True. Unfortunately, we owe money to a lot more than one country.
Don't know what the actual military budget is but lets say it is 500 billion.
Cut to one fifth would be 100 billion. Giving the US 400 billion per year to pay off debt. 13 trillion divided by 400 billion it would take 33 years to pay off the debt.
Yeah I did not put in interest but for the most part it would be canceled out by reasonable inflation.
Also this would require freezing all other spending to inflation levels.
The sad thing is putting our debt into a simple 30 year mortgage and demonstrating it can be payed off only makes it easier for politicians to spend more.
No one let Nancy Peloci read this.
? the Bounty Hunter
HA!
It'll be hard to maintain a top class military with devalued currency and reduced sources of revenue.
Hard on the average citizen's belly, yes.
It'll be hard to maintain a top class military with devalued currency and reduced sources of revenue.
Then the US might have to bring its troops home and close its foreign bases and stop invading other countries.
Oh NOES!!!!1!!1
Well, you won't be able to buy all those foreign resources and goods anymore, so you won't need to protect shipping lanes and engage in geo-politics to the same degree either.
Good luck filling up your truck though.
I think you might be confusing the United States with the United States Federal Government.
While the Government might be sitting on a freeway offramp with a cardboard sign reading "Will regulate 4 food GOD BLESS!!!" the rest of us will switch to maple leaves or Hong Kong pesos or some currency that's worth more than the paper its printed on.
Something tells me that foreign producers won't stop selling to American companies and consumers just because the Gov deadbeats on public debt.
'Cause you're all going to convert to an alternate currency before the big devaluation happens?
And where would all that foreign credit that props up US consumer spending come from?
'Cause you're all going to convert to an alternate currency before the big devaluation happens?
No, afterwards will be fine.
And where would all that foreign credit that props up US consumer spending come from?
Probably from the same places it does now.
I'm not claiming that deadbeating on public debt would have zero effect on the US economy.
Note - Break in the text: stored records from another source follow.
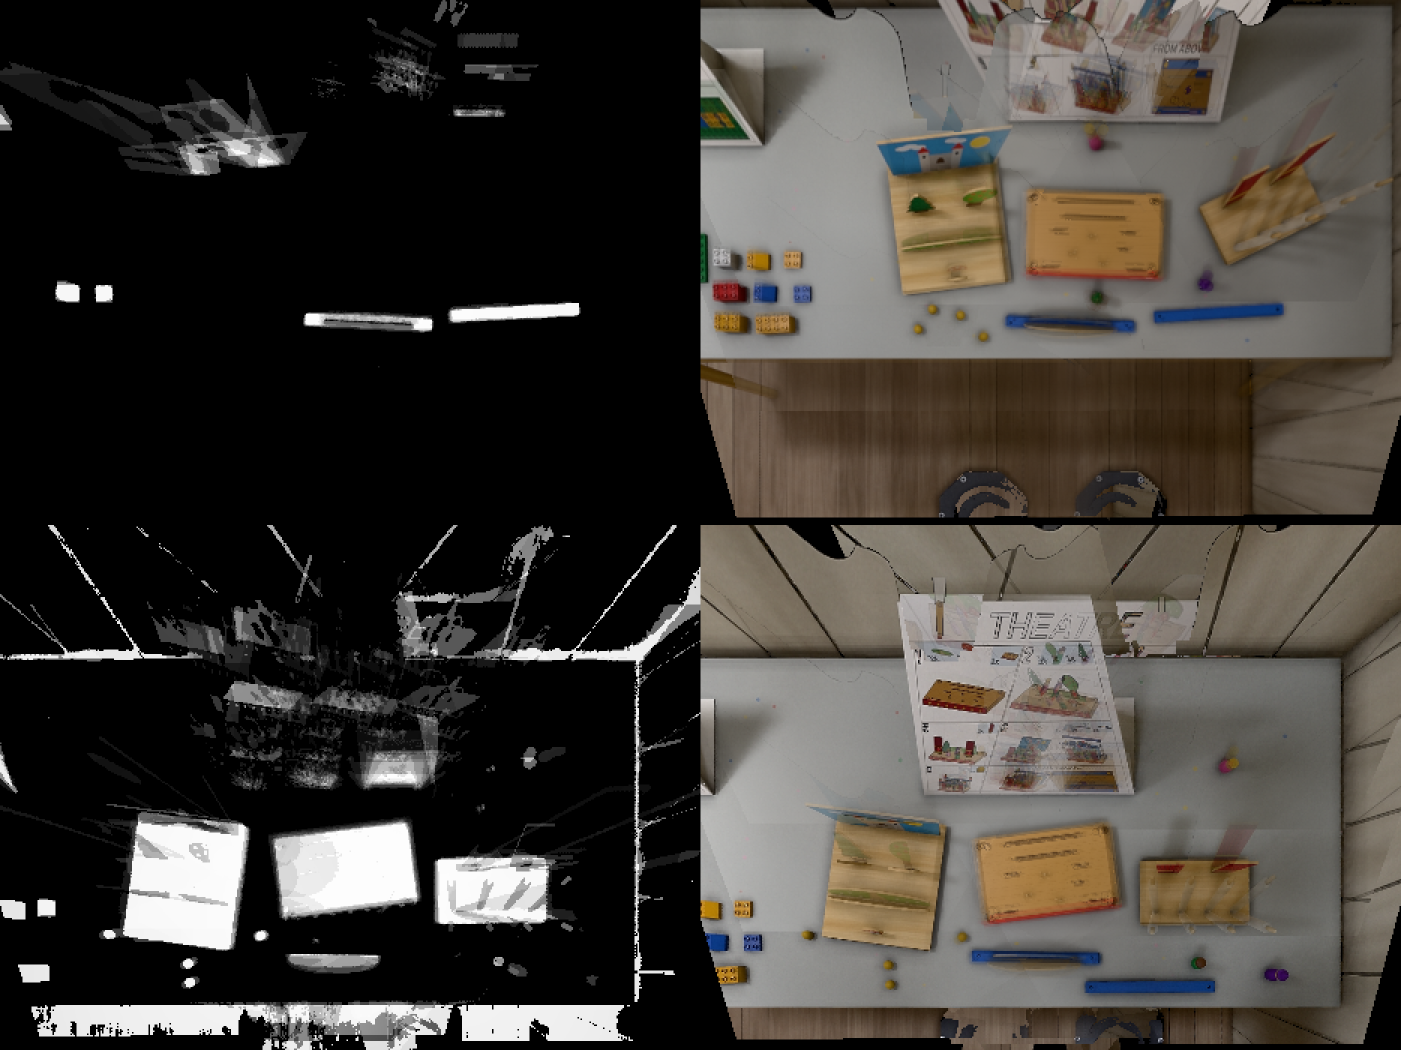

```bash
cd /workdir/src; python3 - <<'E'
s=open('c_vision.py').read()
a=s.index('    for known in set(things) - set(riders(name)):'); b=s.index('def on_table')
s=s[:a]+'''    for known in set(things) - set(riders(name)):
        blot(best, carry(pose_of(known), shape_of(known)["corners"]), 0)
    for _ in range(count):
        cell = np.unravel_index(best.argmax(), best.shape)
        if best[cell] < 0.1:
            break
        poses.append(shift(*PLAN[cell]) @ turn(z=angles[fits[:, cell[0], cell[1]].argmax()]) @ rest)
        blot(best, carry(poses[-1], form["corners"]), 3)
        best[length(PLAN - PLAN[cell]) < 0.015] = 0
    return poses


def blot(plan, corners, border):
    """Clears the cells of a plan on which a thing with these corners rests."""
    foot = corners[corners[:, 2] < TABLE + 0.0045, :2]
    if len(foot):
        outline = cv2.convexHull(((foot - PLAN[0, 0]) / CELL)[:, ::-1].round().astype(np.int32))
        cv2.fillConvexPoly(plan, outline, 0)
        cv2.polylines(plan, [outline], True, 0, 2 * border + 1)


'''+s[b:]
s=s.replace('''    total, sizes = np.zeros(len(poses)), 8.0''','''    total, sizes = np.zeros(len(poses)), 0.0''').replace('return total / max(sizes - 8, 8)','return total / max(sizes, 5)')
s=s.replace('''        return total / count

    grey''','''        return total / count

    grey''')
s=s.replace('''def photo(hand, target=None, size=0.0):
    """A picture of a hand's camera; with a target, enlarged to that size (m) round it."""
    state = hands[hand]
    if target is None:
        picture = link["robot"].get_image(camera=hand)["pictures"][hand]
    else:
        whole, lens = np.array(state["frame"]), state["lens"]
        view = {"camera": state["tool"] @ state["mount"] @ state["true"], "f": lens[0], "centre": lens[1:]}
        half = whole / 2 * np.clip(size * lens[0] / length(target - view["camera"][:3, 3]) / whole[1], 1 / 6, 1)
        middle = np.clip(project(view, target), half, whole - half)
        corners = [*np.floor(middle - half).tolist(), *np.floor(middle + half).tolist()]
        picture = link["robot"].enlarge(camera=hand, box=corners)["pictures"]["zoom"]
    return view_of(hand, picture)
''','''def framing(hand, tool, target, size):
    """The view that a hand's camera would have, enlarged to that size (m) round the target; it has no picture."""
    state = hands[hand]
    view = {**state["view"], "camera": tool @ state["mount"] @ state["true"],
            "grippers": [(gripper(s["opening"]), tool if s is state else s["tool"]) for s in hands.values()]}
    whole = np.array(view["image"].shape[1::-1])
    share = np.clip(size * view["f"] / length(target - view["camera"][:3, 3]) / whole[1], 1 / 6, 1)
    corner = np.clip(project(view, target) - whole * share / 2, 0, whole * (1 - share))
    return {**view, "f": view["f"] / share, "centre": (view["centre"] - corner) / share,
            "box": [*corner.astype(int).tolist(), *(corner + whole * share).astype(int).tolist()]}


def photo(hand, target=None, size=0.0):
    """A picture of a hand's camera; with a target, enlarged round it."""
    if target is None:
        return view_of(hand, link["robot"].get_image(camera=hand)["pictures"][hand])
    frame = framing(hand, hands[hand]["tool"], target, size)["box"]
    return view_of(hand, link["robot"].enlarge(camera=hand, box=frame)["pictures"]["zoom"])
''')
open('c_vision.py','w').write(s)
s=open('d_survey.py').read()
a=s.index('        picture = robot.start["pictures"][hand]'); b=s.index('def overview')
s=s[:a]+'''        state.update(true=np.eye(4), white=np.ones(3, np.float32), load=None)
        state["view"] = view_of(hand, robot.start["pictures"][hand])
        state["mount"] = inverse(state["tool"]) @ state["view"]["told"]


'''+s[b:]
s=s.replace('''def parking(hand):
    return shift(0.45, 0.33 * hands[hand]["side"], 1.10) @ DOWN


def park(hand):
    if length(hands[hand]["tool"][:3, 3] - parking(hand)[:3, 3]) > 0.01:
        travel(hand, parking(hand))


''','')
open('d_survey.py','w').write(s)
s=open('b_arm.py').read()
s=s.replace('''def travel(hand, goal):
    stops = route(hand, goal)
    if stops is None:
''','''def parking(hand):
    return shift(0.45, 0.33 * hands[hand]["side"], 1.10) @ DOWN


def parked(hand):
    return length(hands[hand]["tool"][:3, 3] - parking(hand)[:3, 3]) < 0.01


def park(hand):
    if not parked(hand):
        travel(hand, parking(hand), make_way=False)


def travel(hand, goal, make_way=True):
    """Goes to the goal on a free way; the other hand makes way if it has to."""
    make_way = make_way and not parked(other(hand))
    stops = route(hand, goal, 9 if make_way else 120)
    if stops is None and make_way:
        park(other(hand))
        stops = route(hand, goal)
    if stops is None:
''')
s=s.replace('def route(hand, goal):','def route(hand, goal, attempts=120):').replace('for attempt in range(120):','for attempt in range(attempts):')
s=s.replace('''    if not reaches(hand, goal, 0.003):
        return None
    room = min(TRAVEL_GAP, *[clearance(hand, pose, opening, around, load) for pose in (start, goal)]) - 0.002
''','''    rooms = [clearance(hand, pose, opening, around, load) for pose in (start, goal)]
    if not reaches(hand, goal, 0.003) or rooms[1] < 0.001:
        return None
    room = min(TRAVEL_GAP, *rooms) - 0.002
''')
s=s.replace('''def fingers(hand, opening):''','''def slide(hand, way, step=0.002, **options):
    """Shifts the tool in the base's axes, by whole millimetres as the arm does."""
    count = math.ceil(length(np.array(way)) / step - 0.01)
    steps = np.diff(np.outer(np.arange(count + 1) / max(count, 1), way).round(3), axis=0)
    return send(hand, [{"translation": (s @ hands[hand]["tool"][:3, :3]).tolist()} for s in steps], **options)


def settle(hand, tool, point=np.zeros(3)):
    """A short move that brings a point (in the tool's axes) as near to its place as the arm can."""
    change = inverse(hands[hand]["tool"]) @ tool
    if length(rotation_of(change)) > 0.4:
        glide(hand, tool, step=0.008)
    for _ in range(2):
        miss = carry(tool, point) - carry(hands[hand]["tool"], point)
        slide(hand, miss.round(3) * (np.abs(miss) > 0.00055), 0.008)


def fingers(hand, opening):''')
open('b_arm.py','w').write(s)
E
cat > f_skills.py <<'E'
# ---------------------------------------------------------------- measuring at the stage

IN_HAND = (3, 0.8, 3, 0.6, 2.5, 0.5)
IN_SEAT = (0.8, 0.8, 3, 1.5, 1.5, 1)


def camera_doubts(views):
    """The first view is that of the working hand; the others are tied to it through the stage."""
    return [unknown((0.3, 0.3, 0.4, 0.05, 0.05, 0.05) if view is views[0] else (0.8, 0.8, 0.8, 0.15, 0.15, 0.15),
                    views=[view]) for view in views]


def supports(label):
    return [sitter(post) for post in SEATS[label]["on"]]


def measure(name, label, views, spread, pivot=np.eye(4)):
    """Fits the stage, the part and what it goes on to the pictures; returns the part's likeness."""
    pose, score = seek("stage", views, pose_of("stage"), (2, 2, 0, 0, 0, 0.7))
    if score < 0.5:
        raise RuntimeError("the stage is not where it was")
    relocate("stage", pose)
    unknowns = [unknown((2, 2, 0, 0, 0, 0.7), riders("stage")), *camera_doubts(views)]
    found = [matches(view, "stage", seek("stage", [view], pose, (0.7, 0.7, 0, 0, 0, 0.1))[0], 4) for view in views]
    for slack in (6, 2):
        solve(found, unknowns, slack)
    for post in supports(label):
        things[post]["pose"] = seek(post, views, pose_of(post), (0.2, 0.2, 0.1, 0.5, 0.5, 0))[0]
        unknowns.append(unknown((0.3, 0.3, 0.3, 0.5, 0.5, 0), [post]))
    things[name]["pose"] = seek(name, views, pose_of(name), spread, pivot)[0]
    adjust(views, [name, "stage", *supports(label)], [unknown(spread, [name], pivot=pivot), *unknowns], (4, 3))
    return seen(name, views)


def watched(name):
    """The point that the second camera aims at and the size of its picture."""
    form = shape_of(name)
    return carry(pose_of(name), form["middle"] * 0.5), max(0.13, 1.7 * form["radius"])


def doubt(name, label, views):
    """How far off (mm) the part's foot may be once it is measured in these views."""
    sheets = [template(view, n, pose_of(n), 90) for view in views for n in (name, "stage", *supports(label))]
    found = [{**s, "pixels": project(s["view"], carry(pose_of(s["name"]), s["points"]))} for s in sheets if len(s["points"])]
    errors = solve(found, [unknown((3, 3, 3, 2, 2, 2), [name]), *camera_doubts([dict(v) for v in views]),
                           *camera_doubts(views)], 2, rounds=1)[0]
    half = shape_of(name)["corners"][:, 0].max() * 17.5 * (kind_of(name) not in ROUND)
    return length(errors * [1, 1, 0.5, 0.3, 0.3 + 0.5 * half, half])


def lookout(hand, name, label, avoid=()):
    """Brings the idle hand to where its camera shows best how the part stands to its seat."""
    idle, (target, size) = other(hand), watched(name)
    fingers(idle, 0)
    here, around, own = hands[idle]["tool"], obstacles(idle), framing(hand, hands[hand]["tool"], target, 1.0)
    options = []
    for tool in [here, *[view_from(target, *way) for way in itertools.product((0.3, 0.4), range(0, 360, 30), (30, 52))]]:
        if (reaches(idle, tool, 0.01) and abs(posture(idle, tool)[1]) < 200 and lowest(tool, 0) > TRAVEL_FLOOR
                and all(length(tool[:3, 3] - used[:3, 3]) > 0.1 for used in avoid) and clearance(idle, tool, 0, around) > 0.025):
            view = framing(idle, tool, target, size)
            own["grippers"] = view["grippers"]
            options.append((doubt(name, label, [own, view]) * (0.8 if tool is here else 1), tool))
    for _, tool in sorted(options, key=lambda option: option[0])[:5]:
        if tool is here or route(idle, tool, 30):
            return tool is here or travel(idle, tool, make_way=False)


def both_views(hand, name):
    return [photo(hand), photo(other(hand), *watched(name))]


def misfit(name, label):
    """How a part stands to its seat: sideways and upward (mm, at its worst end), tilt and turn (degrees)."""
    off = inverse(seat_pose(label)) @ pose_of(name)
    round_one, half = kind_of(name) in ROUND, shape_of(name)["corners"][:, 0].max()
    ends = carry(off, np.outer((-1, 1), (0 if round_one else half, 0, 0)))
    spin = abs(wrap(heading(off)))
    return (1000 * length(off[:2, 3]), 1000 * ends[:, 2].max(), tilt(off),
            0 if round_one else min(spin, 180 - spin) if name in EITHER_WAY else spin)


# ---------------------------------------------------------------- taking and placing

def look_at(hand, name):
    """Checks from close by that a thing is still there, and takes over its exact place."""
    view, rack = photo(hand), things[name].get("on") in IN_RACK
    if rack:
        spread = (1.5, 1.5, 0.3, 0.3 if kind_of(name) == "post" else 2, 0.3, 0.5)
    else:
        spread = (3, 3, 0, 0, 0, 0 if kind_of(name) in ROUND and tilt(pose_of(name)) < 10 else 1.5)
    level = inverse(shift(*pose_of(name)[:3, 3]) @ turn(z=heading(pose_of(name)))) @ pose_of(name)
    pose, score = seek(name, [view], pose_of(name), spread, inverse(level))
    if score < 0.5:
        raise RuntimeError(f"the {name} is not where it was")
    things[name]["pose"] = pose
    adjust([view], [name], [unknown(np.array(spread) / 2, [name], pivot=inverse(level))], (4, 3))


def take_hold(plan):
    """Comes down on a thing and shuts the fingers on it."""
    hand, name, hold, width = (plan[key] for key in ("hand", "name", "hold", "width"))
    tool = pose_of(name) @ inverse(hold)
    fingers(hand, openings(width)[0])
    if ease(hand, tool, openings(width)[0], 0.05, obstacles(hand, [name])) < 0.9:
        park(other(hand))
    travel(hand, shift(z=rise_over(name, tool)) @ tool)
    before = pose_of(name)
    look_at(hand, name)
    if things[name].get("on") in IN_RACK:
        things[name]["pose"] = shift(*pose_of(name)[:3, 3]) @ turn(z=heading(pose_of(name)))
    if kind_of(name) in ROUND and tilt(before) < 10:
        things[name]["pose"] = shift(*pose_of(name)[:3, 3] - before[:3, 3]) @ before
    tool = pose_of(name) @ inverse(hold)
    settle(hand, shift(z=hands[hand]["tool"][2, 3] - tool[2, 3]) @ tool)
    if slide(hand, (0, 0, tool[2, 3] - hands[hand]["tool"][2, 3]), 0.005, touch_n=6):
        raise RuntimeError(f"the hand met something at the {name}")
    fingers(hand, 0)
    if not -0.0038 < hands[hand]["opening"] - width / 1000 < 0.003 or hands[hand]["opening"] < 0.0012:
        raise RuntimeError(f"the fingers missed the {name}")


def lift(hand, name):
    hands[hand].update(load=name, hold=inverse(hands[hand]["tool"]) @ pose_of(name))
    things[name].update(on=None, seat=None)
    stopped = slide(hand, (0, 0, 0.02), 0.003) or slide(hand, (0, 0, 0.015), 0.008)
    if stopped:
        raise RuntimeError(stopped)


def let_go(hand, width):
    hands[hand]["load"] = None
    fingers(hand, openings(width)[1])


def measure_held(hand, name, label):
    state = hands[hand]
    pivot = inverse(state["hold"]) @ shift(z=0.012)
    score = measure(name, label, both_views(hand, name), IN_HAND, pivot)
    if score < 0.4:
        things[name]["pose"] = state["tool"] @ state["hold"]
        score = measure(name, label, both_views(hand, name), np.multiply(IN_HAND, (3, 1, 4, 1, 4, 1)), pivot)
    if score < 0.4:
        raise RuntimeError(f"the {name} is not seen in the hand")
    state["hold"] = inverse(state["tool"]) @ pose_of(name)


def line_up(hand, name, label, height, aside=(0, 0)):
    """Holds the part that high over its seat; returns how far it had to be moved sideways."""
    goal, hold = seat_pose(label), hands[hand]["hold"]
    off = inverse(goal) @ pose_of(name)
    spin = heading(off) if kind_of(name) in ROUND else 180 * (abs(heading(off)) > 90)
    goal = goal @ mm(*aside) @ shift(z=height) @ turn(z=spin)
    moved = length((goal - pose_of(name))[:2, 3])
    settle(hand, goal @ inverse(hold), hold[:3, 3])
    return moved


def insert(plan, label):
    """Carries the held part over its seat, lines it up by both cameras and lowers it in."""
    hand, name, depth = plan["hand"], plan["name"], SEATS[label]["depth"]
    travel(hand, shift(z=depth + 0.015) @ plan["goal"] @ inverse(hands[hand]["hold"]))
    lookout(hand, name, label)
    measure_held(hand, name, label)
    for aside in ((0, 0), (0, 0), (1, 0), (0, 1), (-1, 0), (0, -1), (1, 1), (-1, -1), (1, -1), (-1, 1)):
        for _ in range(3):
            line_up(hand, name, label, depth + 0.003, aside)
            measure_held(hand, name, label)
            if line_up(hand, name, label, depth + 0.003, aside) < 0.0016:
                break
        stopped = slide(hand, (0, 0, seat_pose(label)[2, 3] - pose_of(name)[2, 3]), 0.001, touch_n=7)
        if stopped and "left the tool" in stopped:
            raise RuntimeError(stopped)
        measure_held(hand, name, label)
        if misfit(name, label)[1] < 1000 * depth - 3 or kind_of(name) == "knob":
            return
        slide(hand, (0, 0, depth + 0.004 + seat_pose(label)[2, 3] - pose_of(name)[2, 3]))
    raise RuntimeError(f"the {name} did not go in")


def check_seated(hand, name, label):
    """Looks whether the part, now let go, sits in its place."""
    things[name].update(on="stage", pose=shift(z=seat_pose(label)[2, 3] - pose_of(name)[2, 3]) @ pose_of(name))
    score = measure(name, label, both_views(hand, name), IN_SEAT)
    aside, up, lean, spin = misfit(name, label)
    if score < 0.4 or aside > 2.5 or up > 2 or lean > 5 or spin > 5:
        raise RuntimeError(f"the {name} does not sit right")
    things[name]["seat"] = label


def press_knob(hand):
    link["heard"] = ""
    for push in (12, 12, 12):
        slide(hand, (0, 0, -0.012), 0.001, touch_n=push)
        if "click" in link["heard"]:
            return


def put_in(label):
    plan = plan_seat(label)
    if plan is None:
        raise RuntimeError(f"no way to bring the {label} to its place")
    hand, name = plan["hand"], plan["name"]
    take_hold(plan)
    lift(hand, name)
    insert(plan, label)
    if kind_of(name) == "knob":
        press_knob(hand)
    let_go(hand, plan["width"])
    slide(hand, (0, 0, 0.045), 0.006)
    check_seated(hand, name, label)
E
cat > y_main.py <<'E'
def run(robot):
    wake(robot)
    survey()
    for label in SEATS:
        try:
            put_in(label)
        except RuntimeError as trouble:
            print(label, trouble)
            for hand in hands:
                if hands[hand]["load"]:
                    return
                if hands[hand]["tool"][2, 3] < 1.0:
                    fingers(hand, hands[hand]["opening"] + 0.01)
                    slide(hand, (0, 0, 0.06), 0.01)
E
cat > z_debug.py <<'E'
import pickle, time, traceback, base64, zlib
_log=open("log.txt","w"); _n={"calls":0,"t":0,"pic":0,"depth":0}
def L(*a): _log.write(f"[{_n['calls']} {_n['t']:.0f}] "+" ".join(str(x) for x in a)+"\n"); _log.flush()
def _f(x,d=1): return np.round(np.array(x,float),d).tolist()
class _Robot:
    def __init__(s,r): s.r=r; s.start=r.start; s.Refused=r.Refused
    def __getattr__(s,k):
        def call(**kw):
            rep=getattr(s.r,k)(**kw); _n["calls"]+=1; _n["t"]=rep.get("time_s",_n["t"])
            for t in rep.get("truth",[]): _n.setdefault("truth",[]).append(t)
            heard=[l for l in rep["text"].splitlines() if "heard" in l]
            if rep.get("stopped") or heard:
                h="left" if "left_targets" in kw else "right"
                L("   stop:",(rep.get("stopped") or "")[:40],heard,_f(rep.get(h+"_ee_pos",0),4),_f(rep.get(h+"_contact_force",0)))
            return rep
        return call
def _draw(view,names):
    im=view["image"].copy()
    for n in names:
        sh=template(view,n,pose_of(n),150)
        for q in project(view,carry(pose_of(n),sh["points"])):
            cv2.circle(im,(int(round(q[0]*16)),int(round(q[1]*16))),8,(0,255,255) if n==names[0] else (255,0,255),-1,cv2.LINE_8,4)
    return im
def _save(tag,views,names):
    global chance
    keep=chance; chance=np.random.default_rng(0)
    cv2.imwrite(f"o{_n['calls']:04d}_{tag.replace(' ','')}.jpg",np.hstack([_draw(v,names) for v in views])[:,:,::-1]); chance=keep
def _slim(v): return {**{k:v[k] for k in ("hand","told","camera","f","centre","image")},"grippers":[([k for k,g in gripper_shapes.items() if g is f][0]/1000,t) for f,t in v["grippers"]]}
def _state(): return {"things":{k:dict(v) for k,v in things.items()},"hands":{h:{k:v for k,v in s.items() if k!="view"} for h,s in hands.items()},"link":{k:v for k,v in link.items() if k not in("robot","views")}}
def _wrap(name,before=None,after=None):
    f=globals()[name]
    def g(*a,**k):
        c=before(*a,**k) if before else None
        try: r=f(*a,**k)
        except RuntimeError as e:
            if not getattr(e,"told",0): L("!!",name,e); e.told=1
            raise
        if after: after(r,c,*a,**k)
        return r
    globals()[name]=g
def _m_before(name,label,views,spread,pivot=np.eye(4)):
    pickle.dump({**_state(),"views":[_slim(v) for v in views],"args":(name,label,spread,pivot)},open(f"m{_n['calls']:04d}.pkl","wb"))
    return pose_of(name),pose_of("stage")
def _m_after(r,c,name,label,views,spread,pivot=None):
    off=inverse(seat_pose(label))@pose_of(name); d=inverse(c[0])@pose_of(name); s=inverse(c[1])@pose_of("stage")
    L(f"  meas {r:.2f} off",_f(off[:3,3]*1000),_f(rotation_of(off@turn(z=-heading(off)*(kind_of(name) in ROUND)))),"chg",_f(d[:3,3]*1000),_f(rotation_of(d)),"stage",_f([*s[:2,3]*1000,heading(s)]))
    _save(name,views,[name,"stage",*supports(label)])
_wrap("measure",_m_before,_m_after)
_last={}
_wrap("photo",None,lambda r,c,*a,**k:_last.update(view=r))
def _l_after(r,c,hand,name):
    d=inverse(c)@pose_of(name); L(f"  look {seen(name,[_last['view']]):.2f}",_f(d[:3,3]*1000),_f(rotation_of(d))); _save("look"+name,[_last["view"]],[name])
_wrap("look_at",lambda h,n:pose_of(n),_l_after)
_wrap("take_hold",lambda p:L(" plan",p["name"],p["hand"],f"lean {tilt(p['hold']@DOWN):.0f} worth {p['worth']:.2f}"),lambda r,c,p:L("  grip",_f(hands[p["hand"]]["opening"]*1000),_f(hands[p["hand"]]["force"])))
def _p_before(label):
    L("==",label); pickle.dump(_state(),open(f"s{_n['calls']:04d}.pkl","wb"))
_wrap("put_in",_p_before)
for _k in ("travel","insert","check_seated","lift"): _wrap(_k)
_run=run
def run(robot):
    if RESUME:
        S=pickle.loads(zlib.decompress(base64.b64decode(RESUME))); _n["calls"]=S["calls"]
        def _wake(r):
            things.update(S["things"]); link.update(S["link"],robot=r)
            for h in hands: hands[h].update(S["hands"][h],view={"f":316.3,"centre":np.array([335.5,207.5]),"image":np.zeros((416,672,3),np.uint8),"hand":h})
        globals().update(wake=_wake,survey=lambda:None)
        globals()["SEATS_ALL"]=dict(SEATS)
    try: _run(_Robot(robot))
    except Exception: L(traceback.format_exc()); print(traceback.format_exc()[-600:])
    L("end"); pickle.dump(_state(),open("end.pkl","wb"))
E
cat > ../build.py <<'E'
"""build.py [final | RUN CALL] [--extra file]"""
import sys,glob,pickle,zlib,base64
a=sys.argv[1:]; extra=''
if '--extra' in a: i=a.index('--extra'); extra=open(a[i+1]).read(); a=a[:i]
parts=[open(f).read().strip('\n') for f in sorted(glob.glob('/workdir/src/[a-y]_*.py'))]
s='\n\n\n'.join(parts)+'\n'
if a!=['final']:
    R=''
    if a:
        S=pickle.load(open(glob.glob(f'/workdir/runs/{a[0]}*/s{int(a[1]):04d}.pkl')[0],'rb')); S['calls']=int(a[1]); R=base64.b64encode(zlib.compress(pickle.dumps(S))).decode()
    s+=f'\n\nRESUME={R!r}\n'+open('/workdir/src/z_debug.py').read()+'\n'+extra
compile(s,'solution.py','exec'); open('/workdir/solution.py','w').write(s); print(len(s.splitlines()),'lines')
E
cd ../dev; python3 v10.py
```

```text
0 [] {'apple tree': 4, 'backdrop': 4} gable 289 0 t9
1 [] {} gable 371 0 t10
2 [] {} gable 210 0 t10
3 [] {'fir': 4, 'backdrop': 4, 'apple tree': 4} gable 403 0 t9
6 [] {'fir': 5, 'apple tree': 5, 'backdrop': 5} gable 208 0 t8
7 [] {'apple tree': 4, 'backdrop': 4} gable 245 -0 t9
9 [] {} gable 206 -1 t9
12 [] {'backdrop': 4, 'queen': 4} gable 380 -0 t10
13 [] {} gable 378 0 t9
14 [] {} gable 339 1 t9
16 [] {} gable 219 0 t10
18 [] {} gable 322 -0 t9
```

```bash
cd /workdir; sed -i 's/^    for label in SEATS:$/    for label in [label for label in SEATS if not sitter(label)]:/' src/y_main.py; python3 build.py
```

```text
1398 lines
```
But the fact is that the US has a lot of land, lots of natural resources, and a population of educated workers who also want to buy stuff.
Even if public debt apocalypse now occurs, the rest of the world isn't going to treat the US as a leper colony.
Sure, but your purchasing power and access to capital will be greatly reduced. That means you'll be buying a lot less foreign goods and countries like China won't have the large trade surpluses as sources of capital to lend to you.
And it takes considerable time to exploit your own natural resources. You have to find them for a start, then develop the mines/wells etc, perhaps develop processing facilities, and even adapt/replace plant equipment and power generation facilities.
If a US public debt apocalypse happens then you will lose a very large proportion of your wealth.
All of those are true. None of them spell the end of the world.
Yep, it wouldn't be the end of the world, but it would be universally shitty economic times for the world.
It beats a false economy built on credit that has no intention of ever being paid back.
It'll be hard to maintain a top class military with devalued currency and reduced sources of revenue.
You know who else maintained a top class military with devalued currency?
North Korea?
North Korea?
Mexico could kick their ass.
I believe he's referring to a Northern European country post-Great Depression.
Ah, Finland.
The government won't repudiate the debt outright.
What it will do is the favorate trick of bananna republics throughout history- print money, debase the curreny and devalue the debt.
Why can't Peter's threads be as fun as Tim's.
What you mean "WE collectively ran up this debt" Kemosabe?
If we cut spending on entitlements to near zero and reduced defense by 1/3, the debt could be paid off. Maybe even in our lifetime. However, that is not politically expedient. All them welfare recipients VOTE, dammit!
Hey it could be worse, he could be "refudiating"!